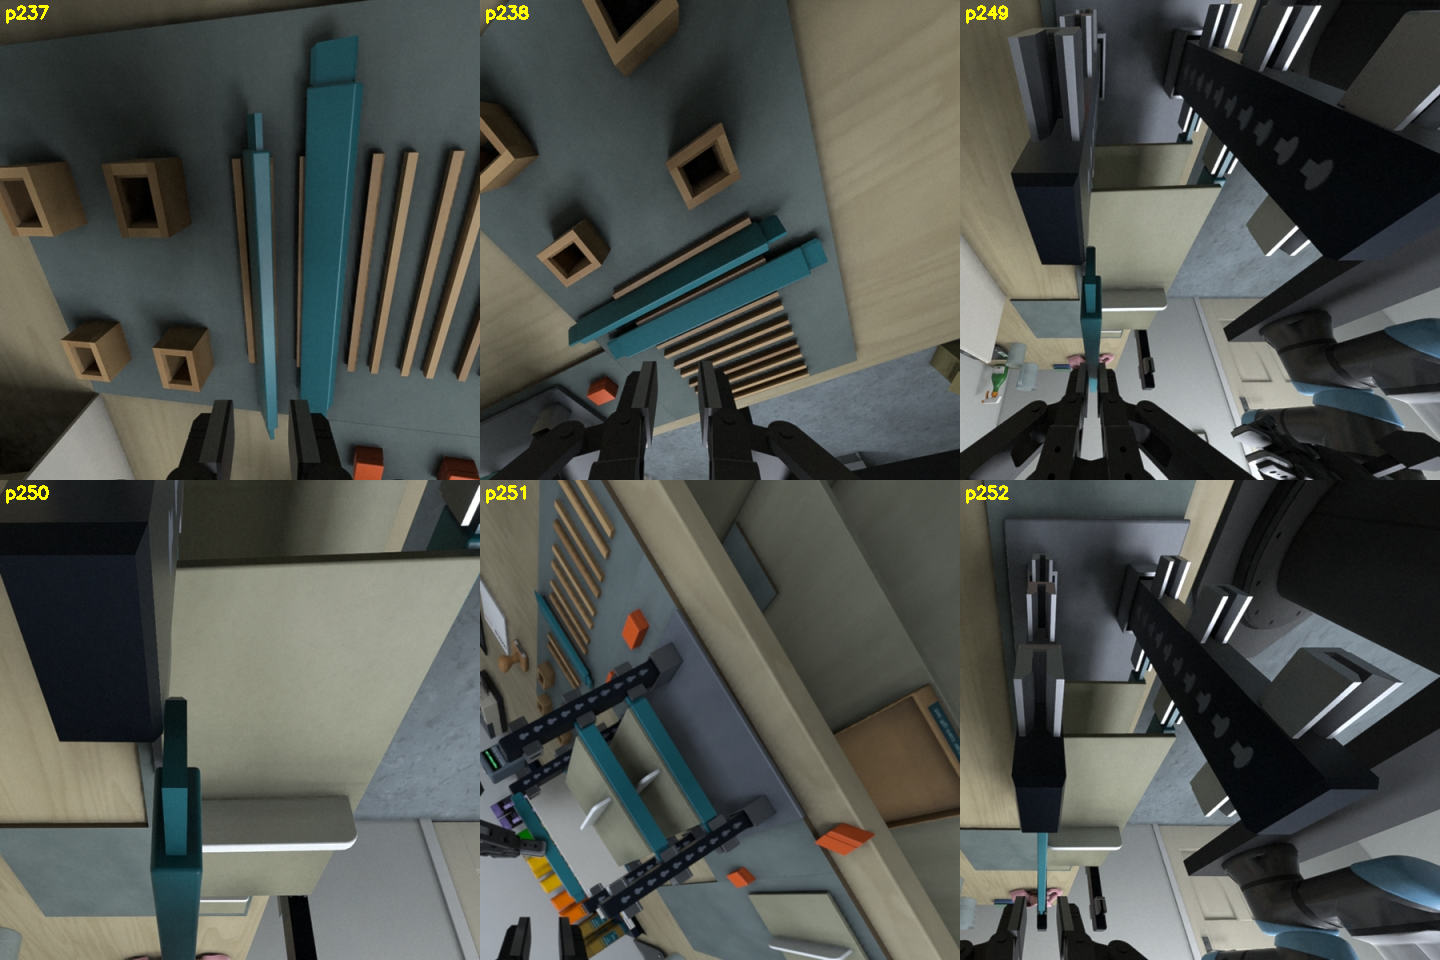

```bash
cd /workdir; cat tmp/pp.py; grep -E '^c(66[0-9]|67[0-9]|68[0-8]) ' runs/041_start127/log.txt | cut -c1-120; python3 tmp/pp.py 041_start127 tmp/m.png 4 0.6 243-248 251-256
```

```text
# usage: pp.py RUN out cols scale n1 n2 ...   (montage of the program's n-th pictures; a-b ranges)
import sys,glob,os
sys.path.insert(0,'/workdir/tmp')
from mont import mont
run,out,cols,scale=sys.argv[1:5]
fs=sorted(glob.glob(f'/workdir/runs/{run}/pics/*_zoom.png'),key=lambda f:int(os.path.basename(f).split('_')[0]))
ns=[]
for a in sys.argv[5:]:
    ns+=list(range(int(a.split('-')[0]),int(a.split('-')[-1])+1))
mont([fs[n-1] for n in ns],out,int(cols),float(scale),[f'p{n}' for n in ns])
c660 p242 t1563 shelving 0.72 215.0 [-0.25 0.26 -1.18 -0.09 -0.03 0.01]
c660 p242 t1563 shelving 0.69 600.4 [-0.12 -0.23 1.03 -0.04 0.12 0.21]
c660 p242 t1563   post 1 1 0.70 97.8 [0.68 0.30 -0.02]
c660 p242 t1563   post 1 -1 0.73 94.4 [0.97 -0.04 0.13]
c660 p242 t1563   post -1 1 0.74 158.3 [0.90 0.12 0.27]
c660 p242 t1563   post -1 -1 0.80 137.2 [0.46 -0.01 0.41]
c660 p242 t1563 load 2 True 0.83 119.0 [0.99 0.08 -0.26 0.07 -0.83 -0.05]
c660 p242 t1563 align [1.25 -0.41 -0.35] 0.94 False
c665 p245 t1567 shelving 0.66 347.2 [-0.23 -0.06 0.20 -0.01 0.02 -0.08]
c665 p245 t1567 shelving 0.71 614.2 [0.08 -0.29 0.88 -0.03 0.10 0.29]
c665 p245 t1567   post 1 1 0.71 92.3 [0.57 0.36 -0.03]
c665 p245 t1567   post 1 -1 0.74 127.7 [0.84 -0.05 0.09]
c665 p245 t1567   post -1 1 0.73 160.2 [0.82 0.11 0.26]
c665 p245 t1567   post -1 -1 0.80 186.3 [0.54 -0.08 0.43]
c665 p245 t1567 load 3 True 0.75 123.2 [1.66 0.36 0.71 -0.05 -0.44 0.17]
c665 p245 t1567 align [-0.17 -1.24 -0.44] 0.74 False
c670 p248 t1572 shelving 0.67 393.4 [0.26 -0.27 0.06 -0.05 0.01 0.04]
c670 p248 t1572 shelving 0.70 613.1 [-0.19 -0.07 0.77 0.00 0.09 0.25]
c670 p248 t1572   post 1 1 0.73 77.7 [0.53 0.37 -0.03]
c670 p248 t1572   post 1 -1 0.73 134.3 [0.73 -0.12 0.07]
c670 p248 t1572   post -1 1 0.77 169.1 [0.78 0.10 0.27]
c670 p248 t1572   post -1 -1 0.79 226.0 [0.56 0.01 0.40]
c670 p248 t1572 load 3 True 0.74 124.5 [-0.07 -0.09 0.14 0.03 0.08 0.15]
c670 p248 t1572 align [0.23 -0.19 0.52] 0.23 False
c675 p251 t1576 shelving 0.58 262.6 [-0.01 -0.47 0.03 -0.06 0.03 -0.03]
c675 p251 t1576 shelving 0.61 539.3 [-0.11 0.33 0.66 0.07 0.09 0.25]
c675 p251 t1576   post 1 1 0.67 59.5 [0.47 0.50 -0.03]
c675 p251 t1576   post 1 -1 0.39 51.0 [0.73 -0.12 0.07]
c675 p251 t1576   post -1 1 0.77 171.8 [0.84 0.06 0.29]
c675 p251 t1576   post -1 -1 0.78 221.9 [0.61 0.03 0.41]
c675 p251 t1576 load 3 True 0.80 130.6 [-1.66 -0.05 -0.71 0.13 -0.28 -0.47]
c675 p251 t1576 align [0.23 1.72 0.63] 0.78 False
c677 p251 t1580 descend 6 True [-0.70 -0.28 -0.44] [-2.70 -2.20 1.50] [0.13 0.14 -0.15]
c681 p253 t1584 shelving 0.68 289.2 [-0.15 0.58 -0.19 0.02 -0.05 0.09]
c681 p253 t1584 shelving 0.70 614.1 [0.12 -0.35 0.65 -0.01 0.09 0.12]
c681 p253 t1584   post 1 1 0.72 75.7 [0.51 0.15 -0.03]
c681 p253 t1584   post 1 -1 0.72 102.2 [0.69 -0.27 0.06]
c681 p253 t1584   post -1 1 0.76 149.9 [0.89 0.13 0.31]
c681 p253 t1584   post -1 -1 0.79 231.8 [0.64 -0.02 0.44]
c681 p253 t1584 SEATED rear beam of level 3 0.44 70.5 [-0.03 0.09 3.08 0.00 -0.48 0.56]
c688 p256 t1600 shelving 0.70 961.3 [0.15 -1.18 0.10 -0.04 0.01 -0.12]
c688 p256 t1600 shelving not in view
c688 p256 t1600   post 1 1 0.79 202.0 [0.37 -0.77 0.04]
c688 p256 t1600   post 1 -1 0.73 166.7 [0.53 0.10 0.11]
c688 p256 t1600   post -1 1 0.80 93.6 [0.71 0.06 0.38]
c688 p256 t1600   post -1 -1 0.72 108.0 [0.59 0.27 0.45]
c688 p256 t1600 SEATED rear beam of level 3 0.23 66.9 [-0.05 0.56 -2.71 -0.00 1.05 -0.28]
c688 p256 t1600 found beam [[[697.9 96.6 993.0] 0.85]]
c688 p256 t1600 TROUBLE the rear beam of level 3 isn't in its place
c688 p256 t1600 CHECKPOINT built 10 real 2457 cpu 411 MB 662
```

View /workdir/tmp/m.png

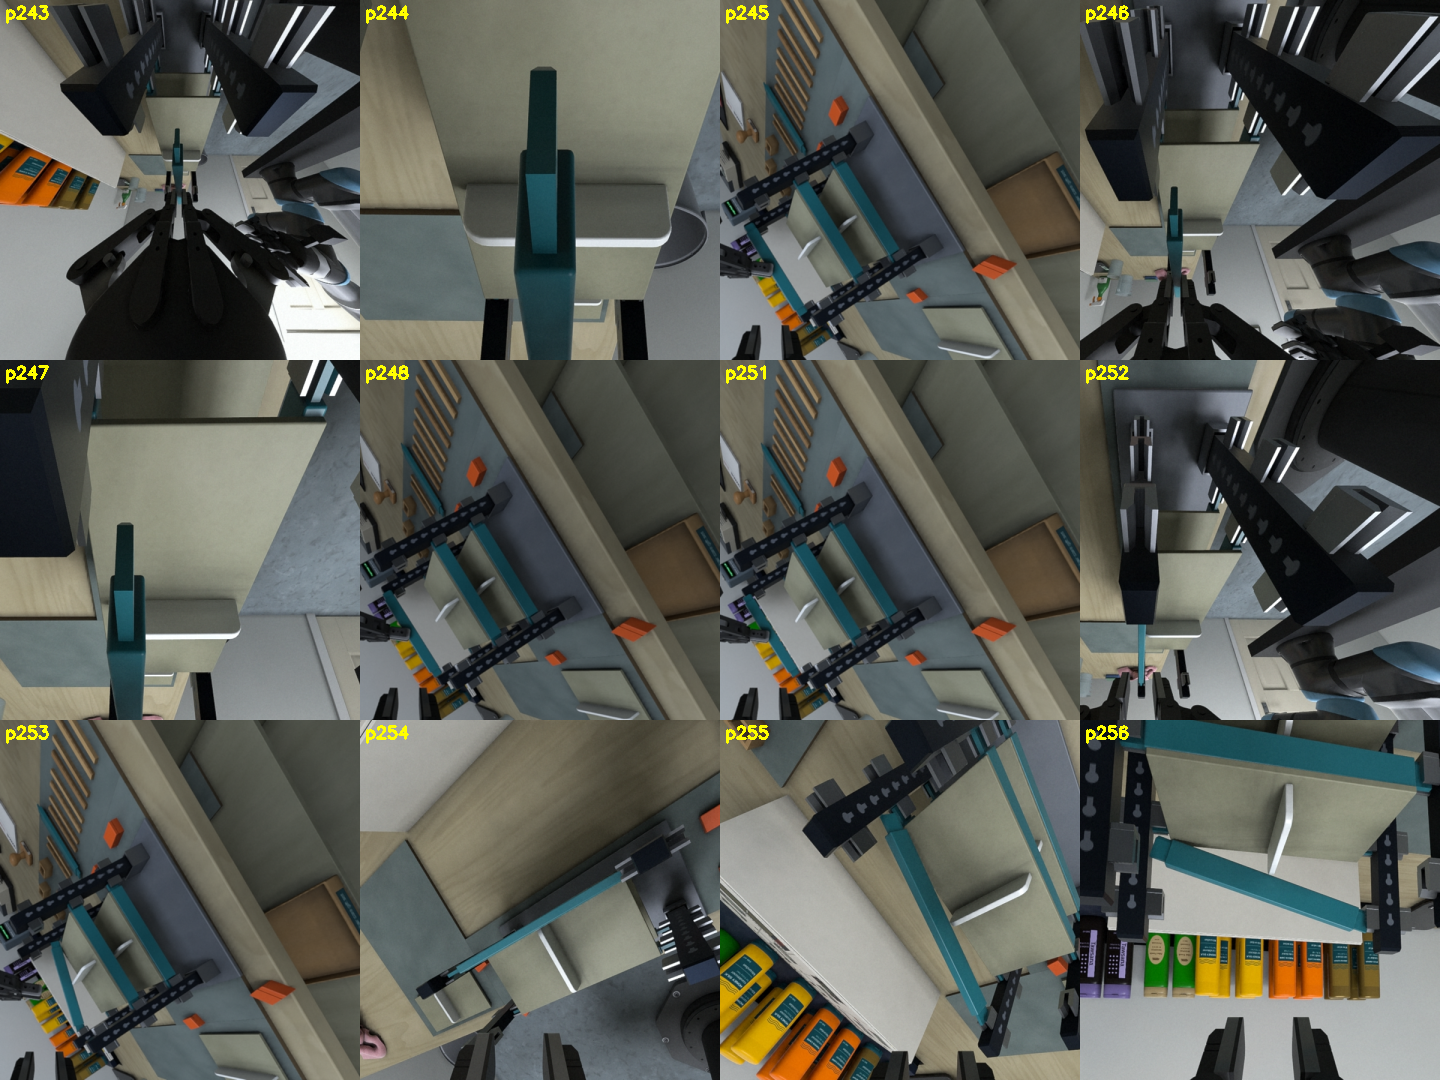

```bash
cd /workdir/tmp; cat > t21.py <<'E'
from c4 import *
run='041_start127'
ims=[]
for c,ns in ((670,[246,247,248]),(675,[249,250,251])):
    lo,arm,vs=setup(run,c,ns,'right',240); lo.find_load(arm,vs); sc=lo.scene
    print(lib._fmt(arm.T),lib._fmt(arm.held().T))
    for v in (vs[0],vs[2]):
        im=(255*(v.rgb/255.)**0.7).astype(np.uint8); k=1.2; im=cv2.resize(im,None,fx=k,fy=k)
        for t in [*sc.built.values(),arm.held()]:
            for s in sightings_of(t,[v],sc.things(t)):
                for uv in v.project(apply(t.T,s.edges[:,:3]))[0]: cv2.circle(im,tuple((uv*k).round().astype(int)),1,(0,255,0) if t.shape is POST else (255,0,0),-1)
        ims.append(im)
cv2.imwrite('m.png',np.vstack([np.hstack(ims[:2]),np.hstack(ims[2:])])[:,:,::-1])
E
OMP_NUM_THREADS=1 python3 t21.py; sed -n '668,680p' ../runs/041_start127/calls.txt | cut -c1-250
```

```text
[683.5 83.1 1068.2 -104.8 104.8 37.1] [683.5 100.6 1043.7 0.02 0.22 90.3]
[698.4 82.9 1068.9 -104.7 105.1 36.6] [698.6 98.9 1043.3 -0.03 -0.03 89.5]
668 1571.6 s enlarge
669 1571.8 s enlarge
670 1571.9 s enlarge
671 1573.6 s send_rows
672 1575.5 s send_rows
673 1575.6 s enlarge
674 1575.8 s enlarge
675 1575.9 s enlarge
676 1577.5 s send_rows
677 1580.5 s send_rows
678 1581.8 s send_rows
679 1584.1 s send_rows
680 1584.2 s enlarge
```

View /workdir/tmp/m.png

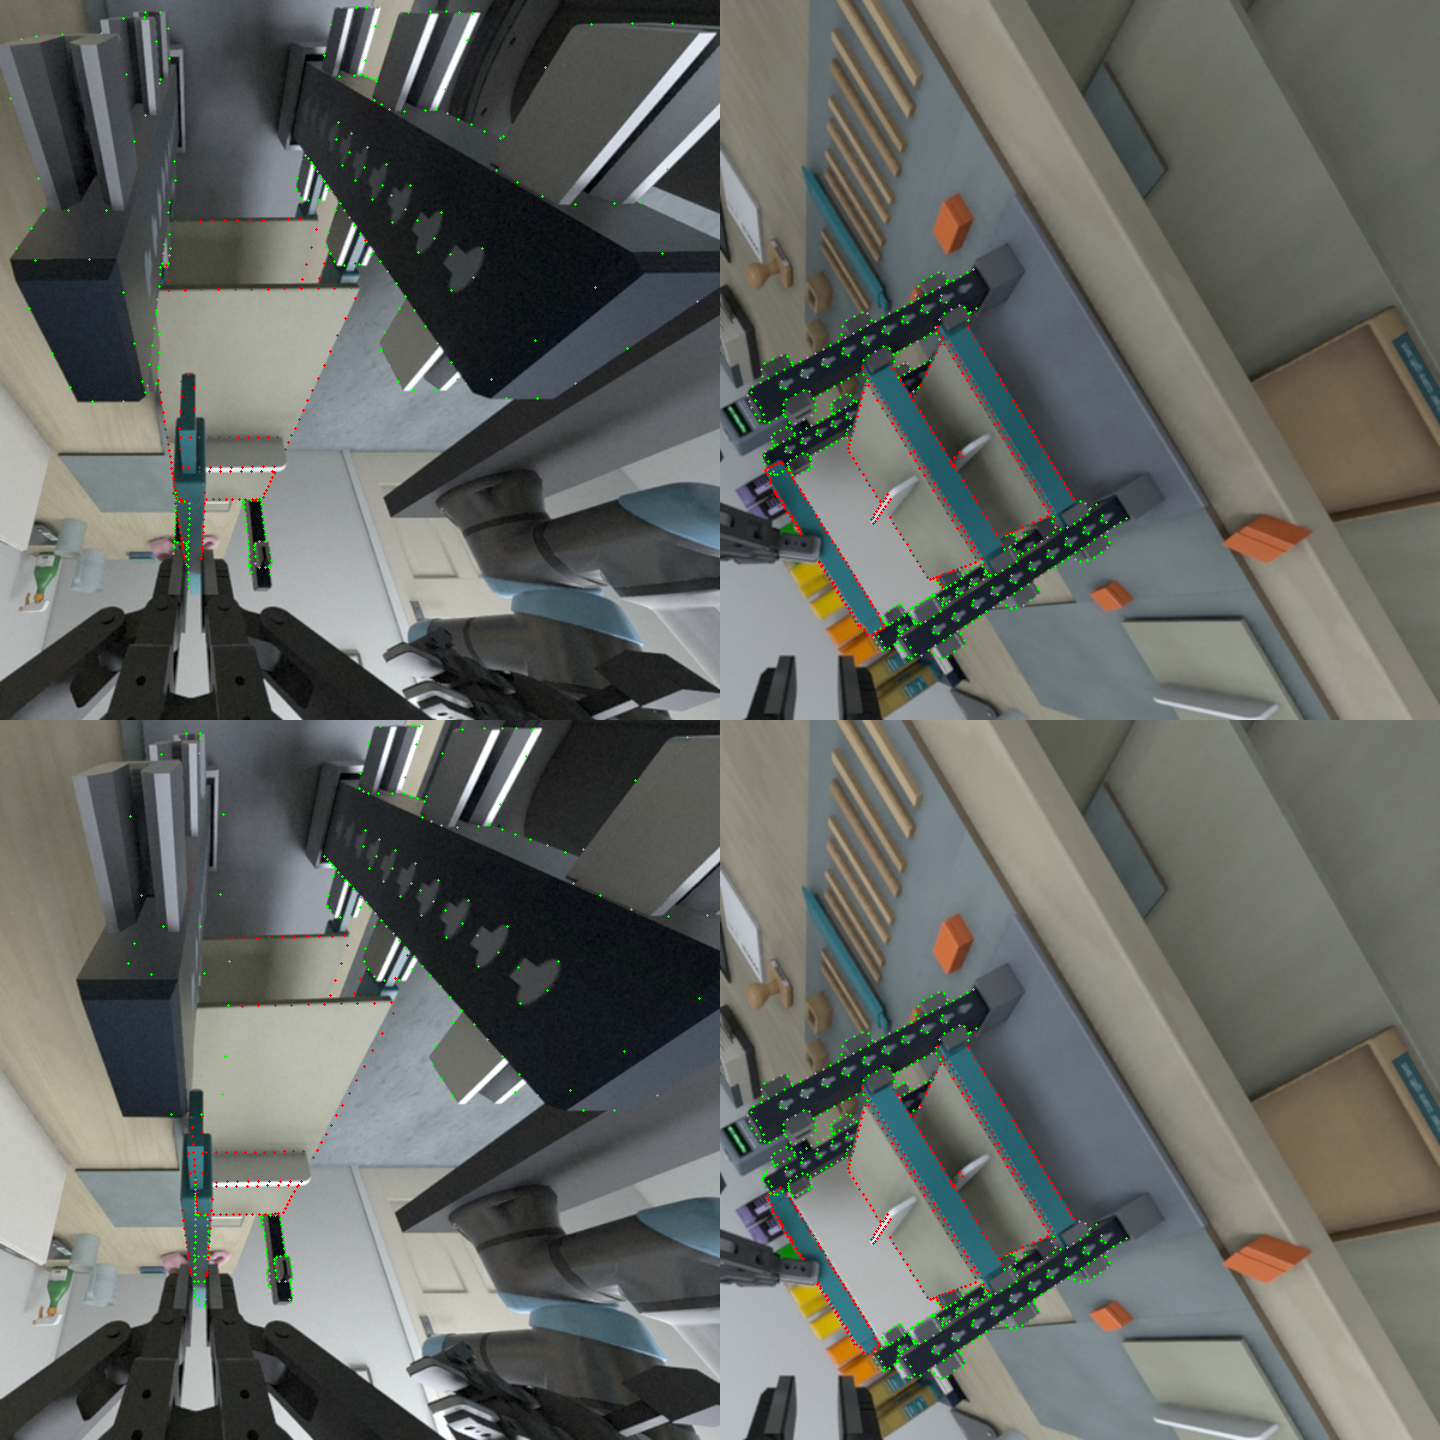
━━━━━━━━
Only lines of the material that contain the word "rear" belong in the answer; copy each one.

c681 p253 t1584 SEATED rear beam of level 3 0.44 70.5 [-0.03 0.09 3.08 0.00 -0.48 0.56]
c688 p256 t1600 SEATED rear beam of level 3 0.23 66.9 [-0.05 0.56 -2.71 -0.00 1.05 -0.28]
c688 p256 t1600 TROUBLE the rear beam of level 3 isn't in its place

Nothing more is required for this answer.